Вероятно, это не совсем хорошо, но иначе и быть не может. Каждое воспоминание о большом человеке, которого ты знал и любил, есть рассказ о твоей собственной жизни. Ведь роль Ивана Петровича в моей жизни была чрезвычайная. Об этом и пишу.

Очень трудно сказать, сколько же Иван Петрович проработал в "Просторе" (тут нужны довольно сложные вычисления). Был автором, членом редакционной коллегии, главным редактором. Журнал за эти годы несколько раз менял название - был он и "Литературный Казахстан", и "Литература и искусство Казахстана", и "Советский Казахстан", - пока не обрел свое настоящее и неотъемлемое - "Простор".

Представляю себе, как это название, вернее наименование, пришлось по душе Ивану Петровичу - ведь он был природный степняк, - его небольшая, но сильная фигура, широкая грудь, руки, которые умели не только держать перо, но и диких коней обуздывать (он сам мне рассказывал пару таких случаев из своей юности) - все это требовало степного простора, степной бескрайности.

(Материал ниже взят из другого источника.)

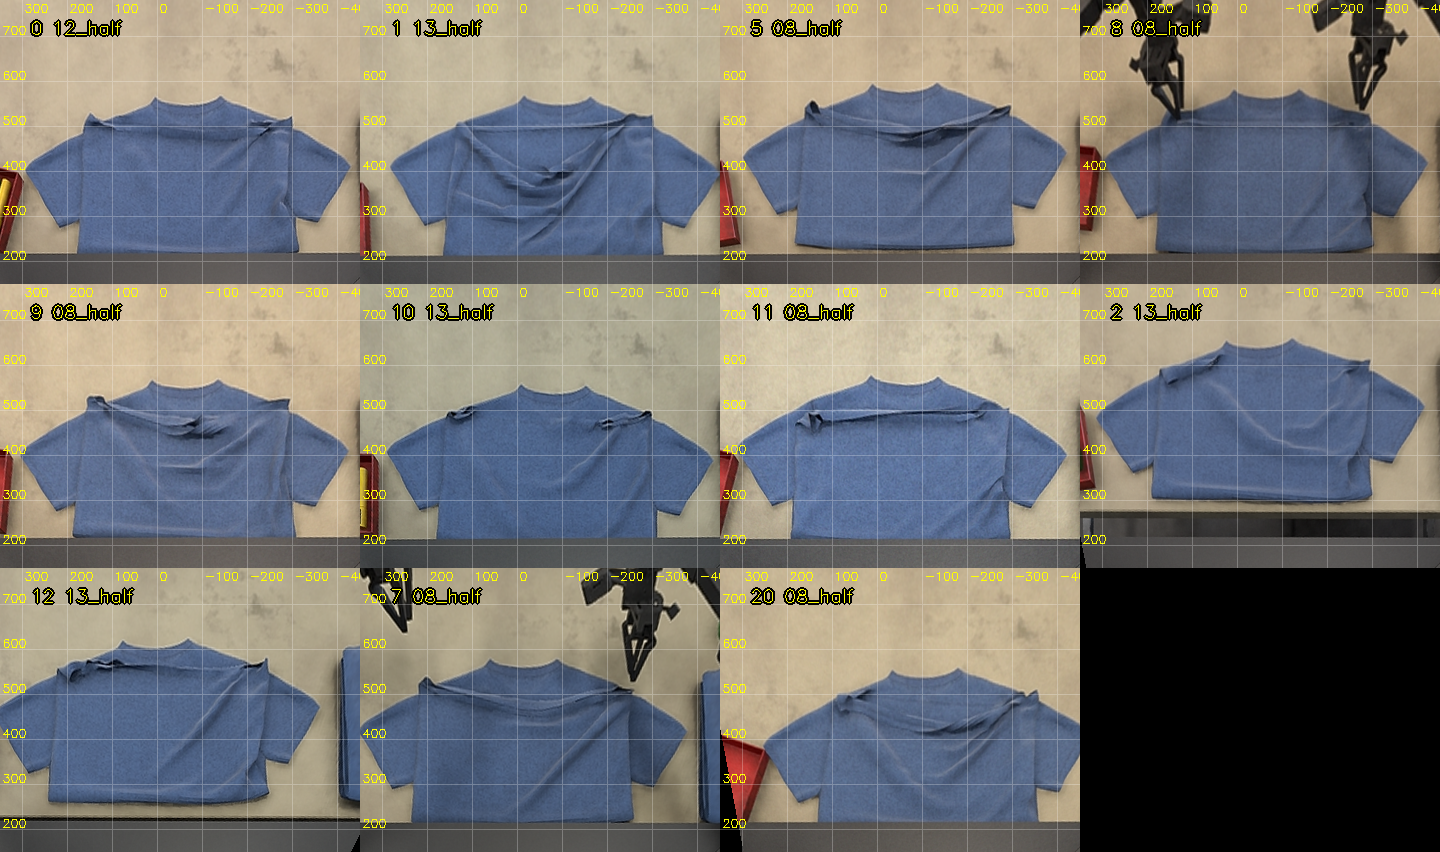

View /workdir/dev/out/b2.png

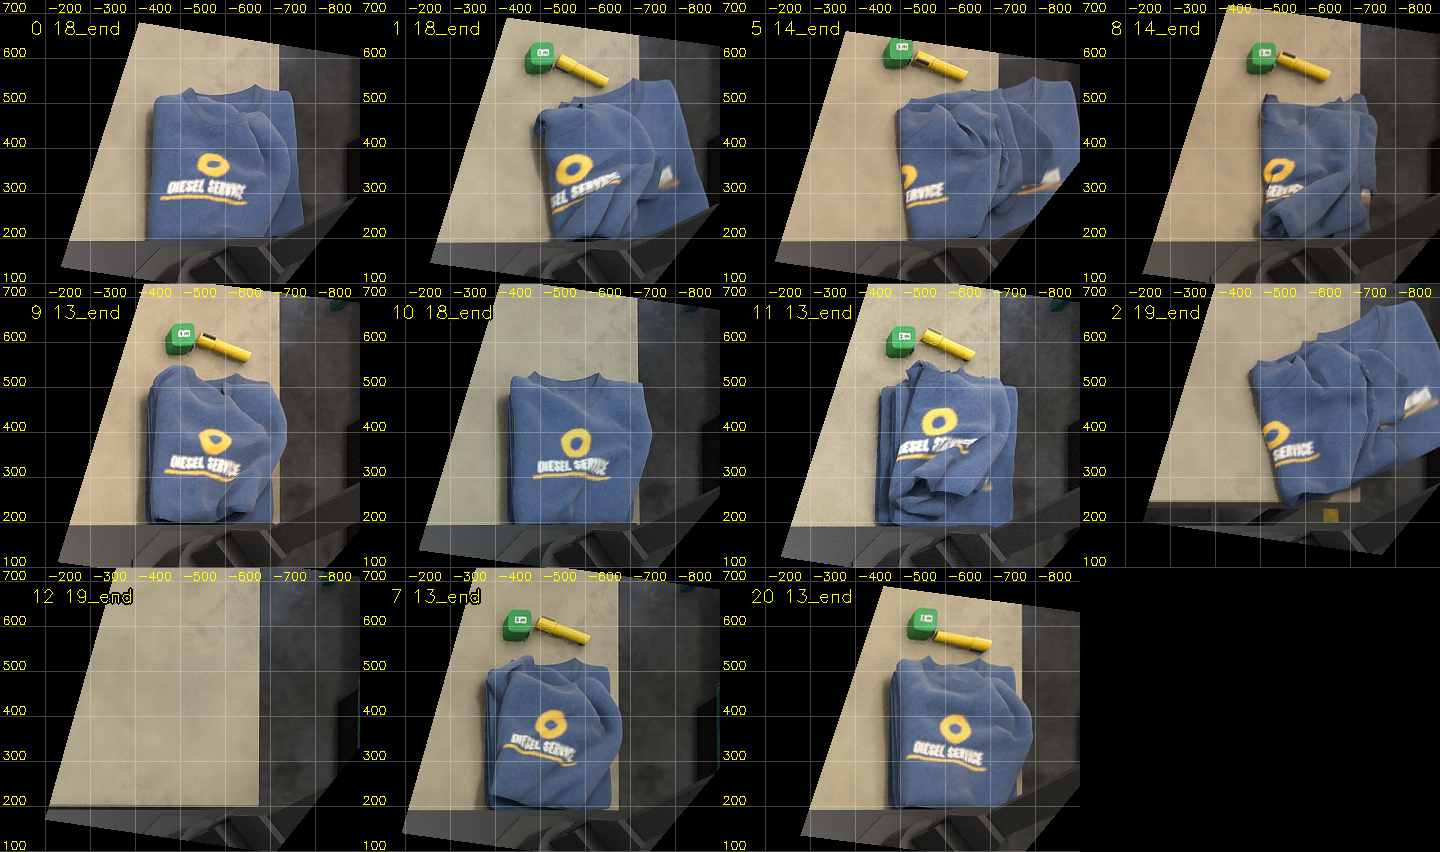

В трудные годы (а они были!) он ехал - нет, кидался в свою Пресновку, и она всегда выручала его. Возвращался он окрепший, - пространством и временем полный, - забывший, вернее, стряхнувший с себя - как сухую дорожную пыль все беды и неприятности... А вот к людям он относился не так. К сожалению, тут мои возможности обрезаны. Обрезаны им самим.

К сорокалетию журнала, как и многие старожилы, я написал воспоминания. Он прочел их и решительно перечеркнул страницы, посвященные ему и его работе с начинающими писателями, - людьми часто сирыми, ни в чем не уверенными. "Нет, так не годится. Это что же такое? Про покойника, что ли, пишете?" рассердился он.

...Это была моя первая стычка с Иваном Петровичем. Все остальные кончались смехом. Он давал мне иногда рукописи на консультацию, не часто рукописей в те давние, довоенные годы было мало, сотрудники справлялись сами, и денег не было, чтоб оплатить рецензию. Но, конечно, когда это требовалось, мы читали бесплатно, да и было-то нас, творческого актива журнала, раз, два и обчелся - П. Кузнецов, Л. Макеев, Д. Онегин, Н. Титов, В. Чугунов, И. Калашников, я, ну и, конечно, сам Иван Петрович.

Так вот, однажды, когда была вынута из стола одна рукопись, Иван Петрович сказал: "Почитайте-ка, пожалуйста". "И отзыв дать?" - спросил я. "Нет, отзыва не надо, - ответил Шухов. - Понимаете, я прочитал и вот - не знаю. Рукопись явно не подходит - очень уж лично, вся разваливается по кускам, без сюжета и, как бы вам сказать, нескончаема - ее можно и бросить на любой странице, и продолжать до бесконечности: с диалогами плохо, с характерами тоже".